Disturbed brain phospholipid and docosahexaenoic acid metabolism in calcium-independent phospholipase A(2)-VIA (iPLA(2)β)-knockout mice.

Calcium-independent phospholipase A2 group VIA (iPLA2β) releases docosahexaenoic acid (DHA) from phospholipids in vitro. Mutations in the iPLA2β gene, PLA2G6, are associated with dystonia-parkinsonism and infantile neuroaxonal dystrophy. To understand the role of iPLA2β in brain, we applied our in vivo kinetic method using radiolabeled DHA in 4 to 5-month-old wild type (iPLA2β+/+) and knockout (iPLA2β−/−) mice, and measured brain DHA kinetics, lipid concentrations, and expression of PLA2, cyclooxygenase (COX), and lipoxygenase (LOX) enzymes. Compared to iPLA2β+/+ mice, iPLA2β−/− mice showed decreased rates of incorporation of unesterified DHA from plasma into brain phospholipids, reduced concentrations of several fatty acids (including DHA) esterified in ethanolamine- and serine-glycerophospholipids, and increased lysophospholipid fatty acid concentrations. DHA turnover in brain phospholipids did not differ between genotypes. In iPLA2β−/− mice, brain levels of iPLA2β mRNA, protein, and activity were decreased, as was the iPLA2γ (Group VIB PLA2) mRNA level, while levels of secretory sPLA2-V mRNA, protein, and activity and cytosolic cPLA2-IVA mRNA were increased.

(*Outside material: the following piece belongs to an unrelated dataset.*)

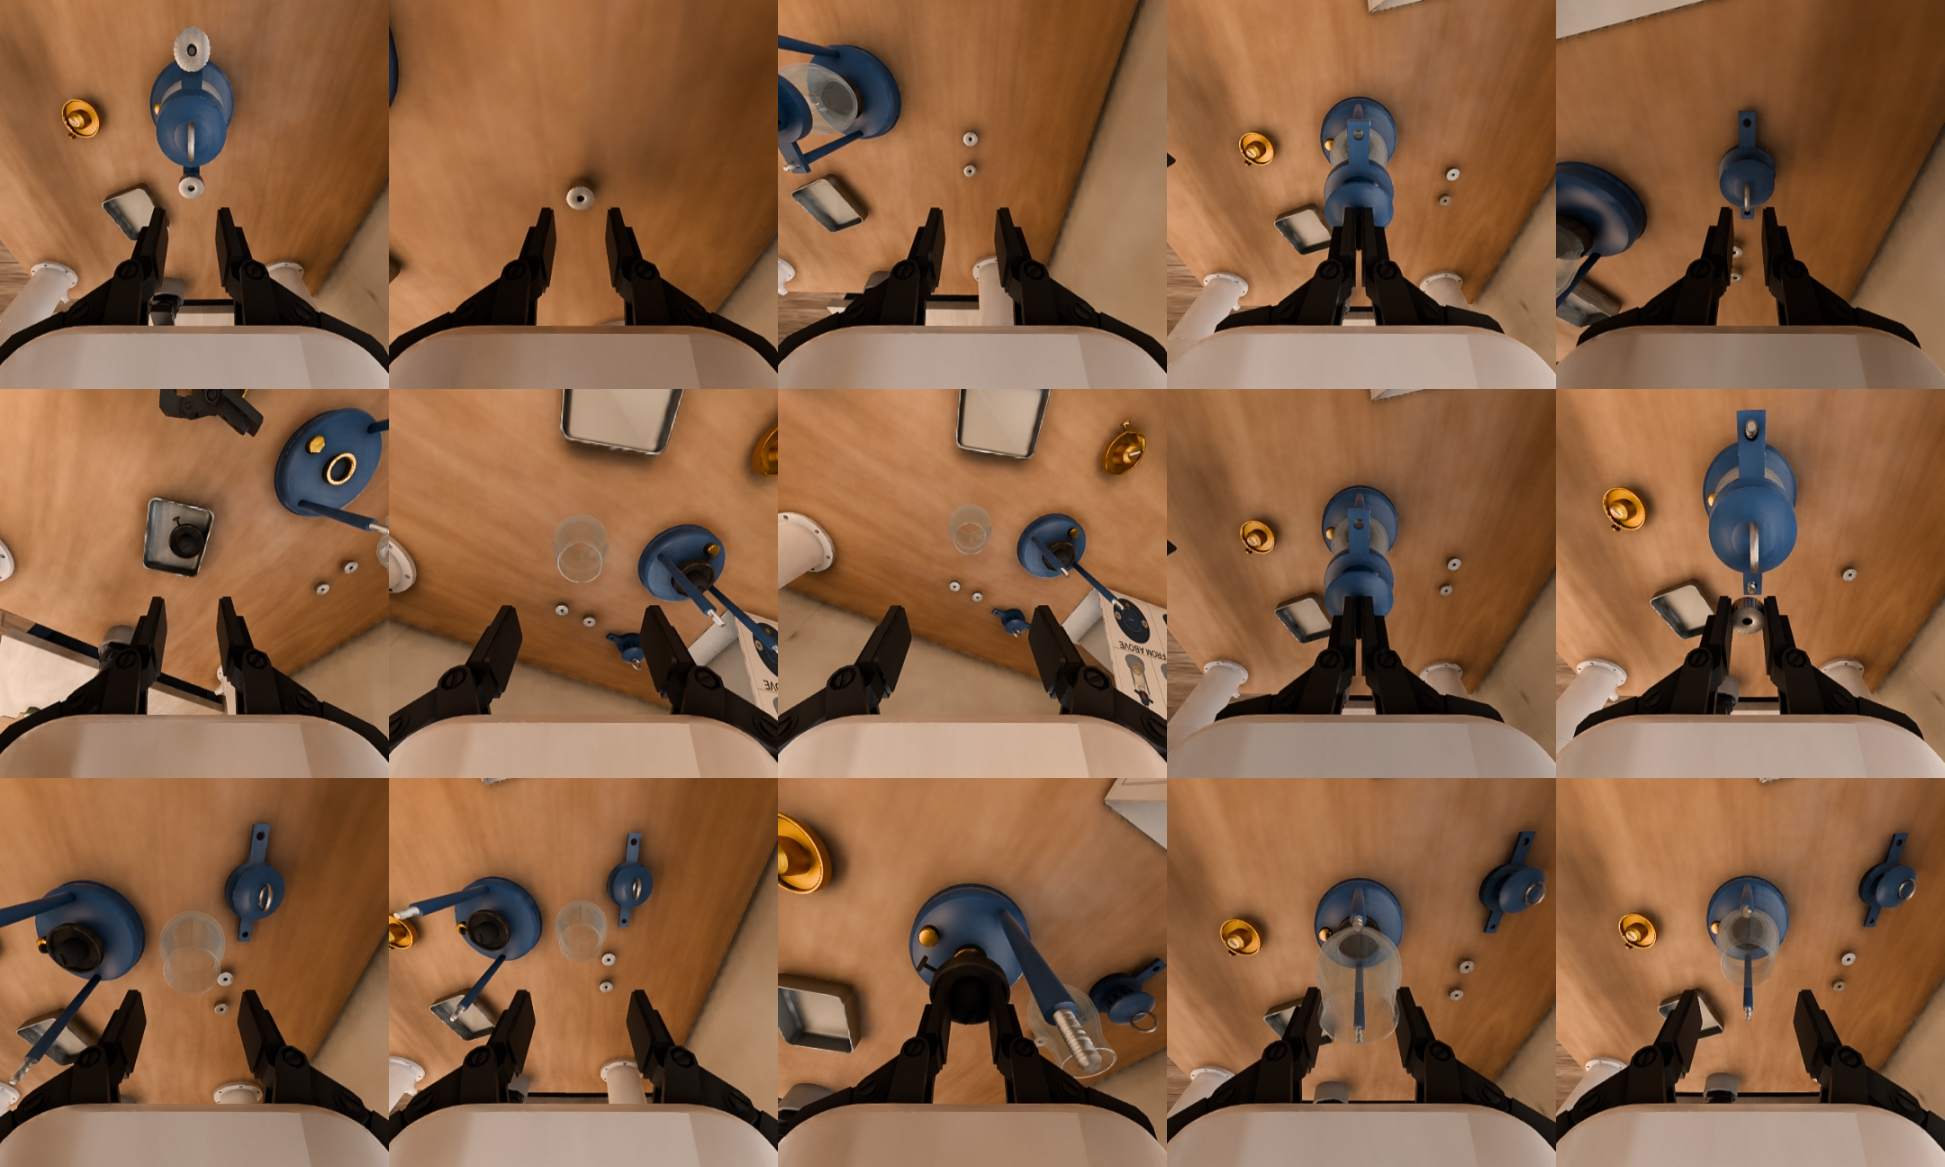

Levels of COX-1 protein were decreased in brain, while COX-2 protein and mRNA were increased. Levels of 5-, 12-, and 15-LOX proteins did not differ significantly between genotypes. Thus, a genetic iPLA2β deficiency in mice is associated with reduced DHA metabolism, profound changes in lipid-metabolizing enzyme expression (demonstrating lack of redundancy) and of phospholipid fatty acid content of brain (particularly of DHA), which may be relevant to neurologic abnormalities in humans with PLA2G6 mutations.